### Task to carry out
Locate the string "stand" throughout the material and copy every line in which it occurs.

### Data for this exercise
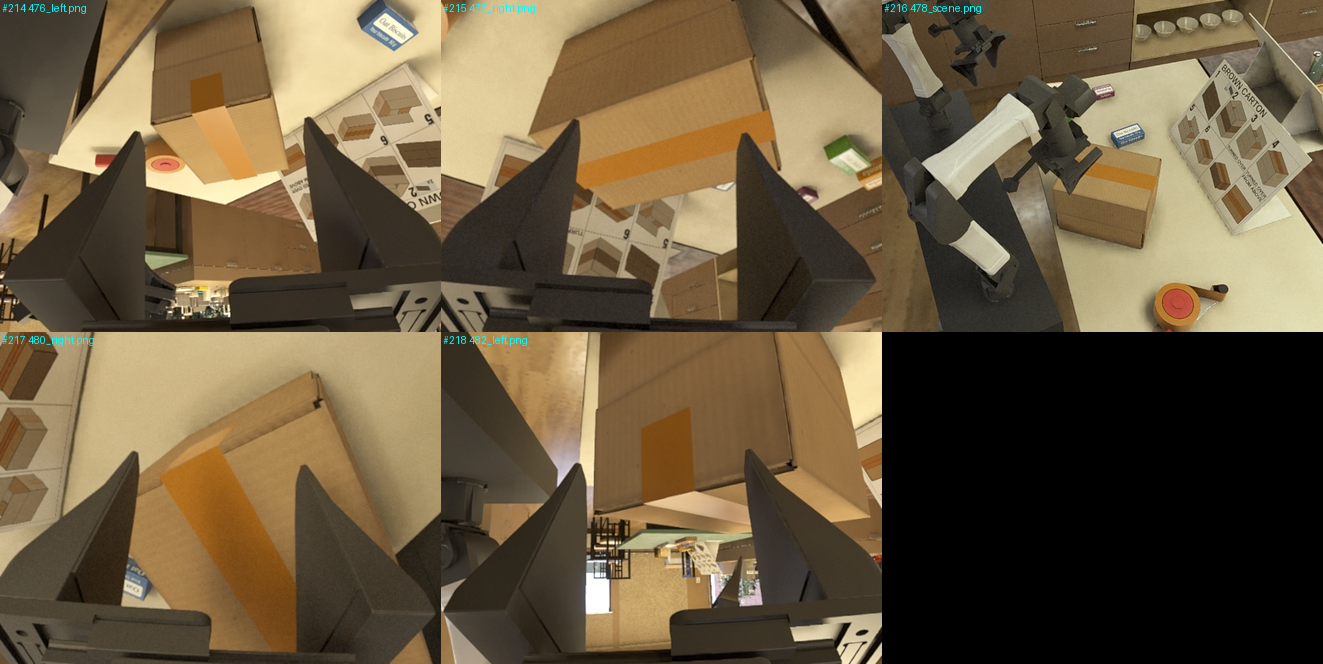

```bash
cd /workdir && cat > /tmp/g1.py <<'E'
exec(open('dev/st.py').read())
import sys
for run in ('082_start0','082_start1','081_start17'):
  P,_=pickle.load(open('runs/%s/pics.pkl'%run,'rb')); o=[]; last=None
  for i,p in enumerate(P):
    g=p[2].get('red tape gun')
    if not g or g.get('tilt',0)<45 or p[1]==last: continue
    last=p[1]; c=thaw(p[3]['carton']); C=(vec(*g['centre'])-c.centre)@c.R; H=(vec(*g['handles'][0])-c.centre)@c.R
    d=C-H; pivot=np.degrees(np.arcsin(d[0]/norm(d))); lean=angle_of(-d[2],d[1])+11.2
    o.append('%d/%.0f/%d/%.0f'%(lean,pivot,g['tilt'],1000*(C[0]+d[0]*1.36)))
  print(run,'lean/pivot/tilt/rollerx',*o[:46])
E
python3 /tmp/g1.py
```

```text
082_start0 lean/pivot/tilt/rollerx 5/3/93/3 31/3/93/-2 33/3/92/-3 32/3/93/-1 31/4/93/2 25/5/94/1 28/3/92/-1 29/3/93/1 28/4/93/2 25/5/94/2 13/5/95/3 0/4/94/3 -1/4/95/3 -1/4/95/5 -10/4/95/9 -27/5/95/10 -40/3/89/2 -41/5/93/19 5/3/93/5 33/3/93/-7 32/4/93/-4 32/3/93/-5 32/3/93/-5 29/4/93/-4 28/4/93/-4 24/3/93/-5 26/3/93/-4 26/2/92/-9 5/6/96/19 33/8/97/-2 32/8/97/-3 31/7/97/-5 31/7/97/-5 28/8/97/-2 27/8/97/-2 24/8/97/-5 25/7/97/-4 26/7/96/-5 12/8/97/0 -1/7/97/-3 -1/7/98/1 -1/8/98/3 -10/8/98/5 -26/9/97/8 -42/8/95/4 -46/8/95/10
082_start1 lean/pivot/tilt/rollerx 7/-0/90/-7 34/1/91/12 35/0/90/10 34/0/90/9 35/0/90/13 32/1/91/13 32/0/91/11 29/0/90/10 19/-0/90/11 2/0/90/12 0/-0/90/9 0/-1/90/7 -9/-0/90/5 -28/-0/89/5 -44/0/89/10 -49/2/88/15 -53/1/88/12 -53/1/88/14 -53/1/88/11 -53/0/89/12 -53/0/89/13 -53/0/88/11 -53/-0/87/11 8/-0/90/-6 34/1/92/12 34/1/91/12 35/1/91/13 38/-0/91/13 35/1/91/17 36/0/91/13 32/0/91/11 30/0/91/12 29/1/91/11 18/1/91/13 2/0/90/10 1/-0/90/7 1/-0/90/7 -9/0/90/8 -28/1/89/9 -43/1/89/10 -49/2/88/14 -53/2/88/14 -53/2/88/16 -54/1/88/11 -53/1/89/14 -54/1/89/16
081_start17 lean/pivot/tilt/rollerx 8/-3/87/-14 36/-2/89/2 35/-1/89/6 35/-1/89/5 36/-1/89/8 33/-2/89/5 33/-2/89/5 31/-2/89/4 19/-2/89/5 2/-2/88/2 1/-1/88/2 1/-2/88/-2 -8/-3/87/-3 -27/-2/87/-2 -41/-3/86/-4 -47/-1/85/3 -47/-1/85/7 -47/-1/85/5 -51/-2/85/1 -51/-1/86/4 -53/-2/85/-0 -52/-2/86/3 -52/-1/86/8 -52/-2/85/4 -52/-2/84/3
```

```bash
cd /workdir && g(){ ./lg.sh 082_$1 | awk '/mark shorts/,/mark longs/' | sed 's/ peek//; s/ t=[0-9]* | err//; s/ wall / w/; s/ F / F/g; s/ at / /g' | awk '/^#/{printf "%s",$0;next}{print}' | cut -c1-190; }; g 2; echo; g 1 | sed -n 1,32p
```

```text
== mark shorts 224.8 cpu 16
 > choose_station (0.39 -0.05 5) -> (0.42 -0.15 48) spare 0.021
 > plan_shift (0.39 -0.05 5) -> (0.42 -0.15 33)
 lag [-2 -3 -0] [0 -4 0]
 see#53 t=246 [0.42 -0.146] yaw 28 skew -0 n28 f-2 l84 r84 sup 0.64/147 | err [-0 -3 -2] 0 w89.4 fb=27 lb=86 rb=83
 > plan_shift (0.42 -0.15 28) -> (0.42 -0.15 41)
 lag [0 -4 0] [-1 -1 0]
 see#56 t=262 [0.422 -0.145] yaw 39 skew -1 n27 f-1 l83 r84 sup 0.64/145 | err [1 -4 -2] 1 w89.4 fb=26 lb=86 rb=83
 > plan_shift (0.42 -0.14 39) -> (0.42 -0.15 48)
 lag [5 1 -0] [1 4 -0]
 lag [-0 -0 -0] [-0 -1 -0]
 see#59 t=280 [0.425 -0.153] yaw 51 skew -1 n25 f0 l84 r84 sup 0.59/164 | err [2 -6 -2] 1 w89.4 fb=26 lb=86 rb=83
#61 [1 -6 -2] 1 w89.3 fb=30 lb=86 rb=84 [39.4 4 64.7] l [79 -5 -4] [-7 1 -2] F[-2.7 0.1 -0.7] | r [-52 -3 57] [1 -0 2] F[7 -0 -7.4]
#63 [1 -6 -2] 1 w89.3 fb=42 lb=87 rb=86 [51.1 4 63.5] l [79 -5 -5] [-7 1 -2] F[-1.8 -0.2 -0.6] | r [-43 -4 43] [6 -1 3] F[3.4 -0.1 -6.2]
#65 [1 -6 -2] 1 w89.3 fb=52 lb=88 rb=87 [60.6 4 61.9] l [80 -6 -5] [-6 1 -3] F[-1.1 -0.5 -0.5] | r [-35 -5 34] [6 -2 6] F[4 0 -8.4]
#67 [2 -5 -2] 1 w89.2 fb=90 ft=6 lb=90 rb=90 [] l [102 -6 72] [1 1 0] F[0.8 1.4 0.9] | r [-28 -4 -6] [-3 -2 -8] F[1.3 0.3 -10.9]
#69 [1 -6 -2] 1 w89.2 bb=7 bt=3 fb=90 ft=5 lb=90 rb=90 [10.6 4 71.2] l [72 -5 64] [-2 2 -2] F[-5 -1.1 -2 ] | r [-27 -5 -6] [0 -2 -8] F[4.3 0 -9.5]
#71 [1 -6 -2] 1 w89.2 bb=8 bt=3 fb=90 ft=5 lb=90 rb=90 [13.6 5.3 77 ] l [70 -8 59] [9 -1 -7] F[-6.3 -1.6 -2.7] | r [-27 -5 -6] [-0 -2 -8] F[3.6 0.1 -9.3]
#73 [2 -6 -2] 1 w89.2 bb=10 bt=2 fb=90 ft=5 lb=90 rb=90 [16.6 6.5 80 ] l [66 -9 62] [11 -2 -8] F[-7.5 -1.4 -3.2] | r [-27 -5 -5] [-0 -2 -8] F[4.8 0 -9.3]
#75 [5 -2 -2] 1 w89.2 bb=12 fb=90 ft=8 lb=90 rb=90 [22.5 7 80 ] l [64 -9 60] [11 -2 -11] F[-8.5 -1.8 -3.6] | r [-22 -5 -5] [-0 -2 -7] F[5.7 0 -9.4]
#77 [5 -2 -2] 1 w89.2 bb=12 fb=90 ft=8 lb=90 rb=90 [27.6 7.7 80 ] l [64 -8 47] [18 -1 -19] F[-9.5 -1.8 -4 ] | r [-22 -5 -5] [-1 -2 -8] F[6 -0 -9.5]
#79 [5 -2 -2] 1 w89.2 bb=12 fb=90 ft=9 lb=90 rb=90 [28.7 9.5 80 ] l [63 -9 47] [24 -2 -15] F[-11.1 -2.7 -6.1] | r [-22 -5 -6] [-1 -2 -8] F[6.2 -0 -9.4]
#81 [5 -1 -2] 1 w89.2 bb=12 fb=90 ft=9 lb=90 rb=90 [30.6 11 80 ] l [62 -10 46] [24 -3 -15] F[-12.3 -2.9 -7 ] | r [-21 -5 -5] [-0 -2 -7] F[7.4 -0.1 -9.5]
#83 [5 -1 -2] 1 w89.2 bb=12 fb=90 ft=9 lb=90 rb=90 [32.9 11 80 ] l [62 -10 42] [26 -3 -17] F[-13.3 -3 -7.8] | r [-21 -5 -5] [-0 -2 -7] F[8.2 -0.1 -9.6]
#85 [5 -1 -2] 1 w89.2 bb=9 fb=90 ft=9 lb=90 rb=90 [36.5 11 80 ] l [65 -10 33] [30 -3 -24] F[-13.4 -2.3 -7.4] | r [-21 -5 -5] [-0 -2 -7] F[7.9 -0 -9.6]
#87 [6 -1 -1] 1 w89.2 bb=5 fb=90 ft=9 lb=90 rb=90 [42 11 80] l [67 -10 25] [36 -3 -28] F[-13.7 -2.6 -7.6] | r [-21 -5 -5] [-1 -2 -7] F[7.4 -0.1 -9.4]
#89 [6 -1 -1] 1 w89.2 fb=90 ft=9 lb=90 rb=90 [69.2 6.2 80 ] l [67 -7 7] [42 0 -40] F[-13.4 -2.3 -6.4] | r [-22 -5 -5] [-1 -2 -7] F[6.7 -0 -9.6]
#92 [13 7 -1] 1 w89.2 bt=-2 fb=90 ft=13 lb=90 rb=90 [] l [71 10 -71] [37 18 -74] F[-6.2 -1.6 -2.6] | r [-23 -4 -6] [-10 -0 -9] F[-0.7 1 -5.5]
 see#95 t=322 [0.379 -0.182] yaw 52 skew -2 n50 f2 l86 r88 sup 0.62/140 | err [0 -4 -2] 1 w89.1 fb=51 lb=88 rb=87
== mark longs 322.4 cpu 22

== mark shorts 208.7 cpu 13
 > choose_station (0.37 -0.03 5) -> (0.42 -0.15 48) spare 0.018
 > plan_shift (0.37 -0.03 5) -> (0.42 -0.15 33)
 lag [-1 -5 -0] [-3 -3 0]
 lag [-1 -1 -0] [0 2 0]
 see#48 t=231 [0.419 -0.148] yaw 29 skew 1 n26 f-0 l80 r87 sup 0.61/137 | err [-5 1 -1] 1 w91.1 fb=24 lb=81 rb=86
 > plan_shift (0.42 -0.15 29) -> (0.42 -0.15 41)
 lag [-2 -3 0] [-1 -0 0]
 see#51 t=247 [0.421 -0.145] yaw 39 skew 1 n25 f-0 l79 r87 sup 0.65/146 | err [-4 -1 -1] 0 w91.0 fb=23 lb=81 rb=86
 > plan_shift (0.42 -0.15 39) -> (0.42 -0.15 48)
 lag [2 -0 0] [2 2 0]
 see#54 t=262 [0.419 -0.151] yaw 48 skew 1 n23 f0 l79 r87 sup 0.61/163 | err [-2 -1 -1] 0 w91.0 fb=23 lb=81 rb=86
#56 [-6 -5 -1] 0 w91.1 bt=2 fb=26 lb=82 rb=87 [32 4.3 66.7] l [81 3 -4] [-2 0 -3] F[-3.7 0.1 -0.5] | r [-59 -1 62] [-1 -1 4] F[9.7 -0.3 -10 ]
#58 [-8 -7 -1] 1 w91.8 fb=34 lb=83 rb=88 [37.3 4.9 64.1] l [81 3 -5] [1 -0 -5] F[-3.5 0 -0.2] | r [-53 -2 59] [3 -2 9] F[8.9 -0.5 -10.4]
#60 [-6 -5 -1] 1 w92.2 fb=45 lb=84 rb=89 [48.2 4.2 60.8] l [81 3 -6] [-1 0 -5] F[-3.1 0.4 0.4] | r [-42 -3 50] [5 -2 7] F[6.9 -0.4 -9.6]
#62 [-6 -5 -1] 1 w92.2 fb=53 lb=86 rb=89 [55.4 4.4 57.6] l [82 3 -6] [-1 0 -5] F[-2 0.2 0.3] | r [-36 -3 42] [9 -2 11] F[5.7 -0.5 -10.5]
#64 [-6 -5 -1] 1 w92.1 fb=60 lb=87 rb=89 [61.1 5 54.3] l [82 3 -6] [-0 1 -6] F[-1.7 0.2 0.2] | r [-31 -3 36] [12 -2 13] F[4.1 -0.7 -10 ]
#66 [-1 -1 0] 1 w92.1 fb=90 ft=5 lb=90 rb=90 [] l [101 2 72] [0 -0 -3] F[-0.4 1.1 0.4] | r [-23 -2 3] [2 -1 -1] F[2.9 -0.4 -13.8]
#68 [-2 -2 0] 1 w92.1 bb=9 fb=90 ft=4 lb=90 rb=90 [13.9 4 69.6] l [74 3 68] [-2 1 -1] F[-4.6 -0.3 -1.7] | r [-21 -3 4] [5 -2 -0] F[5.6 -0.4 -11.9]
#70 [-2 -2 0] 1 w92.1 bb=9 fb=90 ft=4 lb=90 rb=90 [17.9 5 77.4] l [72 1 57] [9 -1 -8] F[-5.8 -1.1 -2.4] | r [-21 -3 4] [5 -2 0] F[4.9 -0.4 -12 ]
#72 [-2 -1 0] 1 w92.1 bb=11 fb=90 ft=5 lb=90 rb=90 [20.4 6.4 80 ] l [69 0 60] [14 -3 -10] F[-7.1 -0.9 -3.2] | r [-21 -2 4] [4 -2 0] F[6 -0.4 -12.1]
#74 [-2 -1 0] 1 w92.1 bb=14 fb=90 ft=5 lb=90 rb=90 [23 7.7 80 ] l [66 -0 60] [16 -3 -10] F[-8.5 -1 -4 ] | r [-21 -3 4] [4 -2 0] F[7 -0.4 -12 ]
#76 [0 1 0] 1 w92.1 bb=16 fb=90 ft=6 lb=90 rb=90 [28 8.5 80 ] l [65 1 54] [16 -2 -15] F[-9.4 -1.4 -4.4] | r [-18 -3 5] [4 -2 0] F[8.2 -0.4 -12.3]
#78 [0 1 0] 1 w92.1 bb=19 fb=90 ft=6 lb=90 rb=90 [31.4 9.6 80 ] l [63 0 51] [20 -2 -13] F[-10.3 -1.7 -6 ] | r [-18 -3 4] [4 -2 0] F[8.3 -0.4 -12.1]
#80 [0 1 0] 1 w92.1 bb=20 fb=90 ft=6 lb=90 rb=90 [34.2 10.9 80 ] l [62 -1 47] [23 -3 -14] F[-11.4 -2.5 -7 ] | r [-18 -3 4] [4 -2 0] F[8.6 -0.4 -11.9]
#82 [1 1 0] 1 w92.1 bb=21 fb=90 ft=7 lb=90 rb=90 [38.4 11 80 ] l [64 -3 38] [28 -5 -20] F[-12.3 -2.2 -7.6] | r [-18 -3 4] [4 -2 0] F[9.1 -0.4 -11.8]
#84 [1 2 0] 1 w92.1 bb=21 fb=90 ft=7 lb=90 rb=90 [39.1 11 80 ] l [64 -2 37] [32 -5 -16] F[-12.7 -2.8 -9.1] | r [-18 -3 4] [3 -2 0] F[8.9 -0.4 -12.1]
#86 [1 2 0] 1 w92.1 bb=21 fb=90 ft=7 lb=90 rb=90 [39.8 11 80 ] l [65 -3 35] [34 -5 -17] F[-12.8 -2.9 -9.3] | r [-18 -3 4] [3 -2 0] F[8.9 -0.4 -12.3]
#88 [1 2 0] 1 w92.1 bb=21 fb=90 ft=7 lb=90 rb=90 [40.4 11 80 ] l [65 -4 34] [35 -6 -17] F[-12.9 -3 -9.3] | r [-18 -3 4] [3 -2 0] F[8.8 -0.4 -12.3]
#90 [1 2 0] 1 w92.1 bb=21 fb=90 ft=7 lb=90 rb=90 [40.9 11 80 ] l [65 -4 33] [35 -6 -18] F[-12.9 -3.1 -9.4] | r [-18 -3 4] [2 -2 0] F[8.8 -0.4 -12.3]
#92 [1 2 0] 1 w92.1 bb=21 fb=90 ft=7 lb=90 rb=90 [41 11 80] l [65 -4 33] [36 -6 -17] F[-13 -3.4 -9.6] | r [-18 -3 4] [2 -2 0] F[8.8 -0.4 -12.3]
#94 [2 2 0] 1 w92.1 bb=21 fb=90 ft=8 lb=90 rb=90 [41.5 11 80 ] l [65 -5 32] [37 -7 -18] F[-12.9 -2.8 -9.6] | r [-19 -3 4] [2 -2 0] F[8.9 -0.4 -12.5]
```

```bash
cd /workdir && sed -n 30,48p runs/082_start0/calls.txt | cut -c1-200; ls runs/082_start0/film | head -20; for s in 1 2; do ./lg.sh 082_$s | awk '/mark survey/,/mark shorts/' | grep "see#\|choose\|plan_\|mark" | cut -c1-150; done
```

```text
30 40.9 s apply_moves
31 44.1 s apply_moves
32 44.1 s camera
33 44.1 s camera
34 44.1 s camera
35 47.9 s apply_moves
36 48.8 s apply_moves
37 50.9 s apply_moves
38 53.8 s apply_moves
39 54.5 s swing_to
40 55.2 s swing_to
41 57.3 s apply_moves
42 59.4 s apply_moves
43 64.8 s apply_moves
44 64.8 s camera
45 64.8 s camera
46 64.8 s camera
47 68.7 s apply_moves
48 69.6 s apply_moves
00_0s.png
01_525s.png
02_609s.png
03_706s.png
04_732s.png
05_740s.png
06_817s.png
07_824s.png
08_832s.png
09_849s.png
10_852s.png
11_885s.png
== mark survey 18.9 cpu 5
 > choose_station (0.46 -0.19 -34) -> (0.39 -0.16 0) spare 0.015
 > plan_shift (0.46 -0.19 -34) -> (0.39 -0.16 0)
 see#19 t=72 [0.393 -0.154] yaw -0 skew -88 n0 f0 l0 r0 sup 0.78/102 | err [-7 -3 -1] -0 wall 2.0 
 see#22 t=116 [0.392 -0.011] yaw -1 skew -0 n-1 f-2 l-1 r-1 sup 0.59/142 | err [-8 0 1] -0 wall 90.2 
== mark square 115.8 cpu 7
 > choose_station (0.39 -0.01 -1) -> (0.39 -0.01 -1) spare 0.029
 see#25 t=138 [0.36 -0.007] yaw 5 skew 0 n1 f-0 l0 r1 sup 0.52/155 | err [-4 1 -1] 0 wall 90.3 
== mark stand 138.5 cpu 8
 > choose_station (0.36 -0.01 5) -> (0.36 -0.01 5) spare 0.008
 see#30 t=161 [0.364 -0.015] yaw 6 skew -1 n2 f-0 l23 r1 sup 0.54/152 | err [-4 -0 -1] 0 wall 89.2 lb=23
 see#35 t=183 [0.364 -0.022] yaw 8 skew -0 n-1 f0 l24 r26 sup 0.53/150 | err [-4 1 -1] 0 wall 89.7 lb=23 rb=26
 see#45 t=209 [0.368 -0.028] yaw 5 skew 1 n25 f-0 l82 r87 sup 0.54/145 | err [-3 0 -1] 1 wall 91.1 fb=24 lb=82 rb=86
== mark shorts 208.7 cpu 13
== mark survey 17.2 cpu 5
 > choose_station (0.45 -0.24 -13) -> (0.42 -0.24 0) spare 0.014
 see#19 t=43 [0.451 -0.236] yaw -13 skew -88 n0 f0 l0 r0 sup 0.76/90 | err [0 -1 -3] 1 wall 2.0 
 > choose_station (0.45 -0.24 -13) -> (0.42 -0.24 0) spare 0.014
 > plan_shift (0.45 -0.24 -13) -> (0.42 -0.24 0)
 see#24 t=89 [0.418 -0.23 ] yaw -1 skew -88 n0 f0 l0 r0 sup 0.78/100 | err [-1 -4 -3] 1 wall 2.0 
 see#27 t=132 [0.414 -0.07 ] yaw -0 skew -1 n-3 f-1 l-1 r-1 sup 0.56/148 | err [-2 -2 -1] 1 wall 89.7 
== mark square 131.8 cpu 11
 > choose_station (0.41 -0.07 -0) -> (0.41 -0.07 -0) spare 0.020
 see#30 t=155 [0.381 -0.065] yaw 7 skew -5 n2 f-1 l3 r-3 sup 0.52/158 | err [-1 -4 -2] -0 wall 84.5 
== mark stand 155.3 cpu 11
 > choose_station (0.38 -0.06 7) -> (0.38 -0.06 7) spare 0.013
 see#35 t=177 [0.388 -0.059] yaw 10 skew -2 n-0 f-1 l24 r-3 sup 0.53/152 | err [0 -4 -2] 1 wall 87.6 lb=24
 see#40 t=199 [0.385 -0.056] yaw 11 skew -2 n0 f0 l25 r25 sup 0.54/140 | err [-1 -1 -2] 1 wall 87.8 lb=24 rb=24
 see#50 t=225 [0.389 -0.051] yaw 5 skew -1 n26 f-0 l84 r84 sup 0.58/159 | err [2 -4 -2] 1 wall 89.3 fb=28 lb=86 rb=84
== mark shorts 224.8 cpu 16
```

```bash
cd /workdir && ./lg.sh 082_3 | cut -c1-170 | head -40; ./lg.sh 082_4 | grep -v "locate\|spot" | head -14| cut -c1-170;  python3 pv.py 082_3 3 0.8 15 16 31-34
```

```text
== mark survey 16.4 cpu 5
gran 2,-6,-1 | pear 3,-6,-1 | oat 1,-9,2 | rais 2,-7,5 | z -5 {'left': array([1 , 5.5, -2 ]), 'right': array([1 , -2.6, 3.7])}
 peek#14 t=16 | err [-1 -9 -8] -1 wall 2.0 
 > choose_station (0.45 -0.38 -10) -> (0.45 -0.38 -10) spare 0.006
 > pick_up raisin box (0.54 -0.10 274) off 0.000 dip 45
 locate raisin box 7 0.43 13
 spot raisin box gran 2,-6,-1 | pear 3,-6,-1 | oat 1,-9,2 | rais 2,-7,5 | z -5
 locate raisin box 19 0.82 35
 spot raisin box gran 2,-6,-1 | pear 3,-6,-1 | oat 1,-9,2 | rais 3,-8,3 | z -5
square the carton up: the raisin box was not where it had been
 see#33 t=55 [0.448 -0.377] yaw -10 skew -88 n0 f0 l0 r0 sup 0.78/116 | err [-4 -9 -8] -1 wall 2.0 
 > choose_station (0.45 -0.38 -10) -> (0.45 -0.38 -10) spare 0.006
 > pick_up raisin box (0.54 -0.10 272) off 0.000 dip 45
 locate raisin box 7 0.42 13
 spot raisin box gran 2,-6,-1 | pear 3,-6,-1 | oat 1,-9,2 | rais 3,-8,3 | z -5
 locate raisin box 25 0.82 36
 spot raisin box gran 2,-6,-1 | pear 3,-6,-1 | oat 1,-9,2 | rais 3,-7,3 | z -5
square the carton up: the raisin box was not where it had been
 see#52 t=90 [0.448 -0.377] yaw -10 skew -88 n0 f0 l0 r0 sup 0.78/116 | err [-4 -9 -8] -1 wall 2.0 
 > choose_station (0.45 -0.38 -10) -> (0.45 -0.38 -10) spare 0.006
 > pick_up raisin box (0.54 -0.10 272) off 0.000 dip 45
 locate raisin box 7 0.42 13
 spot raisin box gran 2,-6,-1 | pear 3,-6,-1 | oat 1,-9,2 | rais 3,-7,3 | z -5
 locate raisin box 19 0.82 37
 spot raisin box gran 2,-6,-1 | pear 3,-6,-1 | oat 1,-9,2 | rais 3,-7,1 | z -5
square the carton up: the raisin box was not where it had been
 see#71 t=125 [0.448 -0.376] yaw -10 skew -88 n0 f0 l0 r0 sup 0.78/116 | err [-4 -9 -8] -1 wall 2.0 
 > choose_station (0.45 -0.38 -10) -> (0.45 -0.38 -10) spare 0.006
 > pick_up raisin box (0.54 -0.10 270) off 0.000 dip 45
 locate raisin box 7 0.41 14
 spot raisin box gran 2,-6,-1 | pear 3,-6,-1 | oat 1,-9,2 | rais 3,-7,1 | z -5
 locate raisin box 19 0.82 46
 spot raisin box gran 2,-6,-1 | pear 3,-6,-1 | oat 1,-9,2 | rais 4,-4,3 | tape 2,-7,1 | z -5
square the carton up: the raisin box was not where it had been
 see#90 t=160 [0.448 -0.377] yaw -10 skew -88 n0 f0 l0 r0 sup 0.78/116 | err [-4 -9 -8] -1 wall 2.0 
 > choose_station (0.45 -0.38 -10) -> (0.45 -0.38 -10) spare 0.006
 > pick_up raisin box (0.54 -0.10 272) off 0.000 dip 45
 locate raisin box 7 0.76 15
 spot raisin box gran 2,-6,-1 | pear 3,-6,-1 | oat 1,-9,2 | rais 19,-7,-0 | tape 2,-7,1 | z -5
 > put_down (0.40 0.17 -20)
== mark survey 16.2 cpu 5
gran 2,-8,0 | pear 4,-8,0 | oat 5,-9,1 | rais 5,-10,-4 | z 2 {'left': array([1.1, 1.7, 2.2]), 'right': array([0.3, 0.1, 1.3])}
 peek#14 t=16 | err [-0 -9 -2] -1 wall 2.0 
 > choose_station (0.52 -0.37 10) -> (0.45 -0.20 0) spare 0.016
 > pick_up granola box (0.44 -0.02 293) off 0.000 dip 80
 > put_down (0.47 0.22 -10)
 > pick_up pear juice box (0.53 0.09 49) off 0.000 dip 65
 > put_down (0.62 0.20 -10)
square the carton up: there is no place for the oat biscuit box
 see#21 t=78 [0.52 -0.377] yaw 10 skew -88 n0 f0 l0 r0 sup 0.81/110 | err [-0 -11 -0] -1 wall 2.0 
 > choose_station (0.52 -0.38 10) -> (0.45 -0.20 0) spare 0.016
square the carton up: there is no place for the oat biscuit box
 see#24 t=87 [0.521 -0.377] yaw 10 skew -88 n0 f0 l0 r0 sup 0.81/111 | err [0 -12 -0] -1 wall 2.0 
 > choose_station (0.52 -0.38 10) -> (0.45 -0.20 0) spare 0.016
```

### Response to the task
== mark stand 138.5 cpu 8
== mark stand 155.3 cpu 11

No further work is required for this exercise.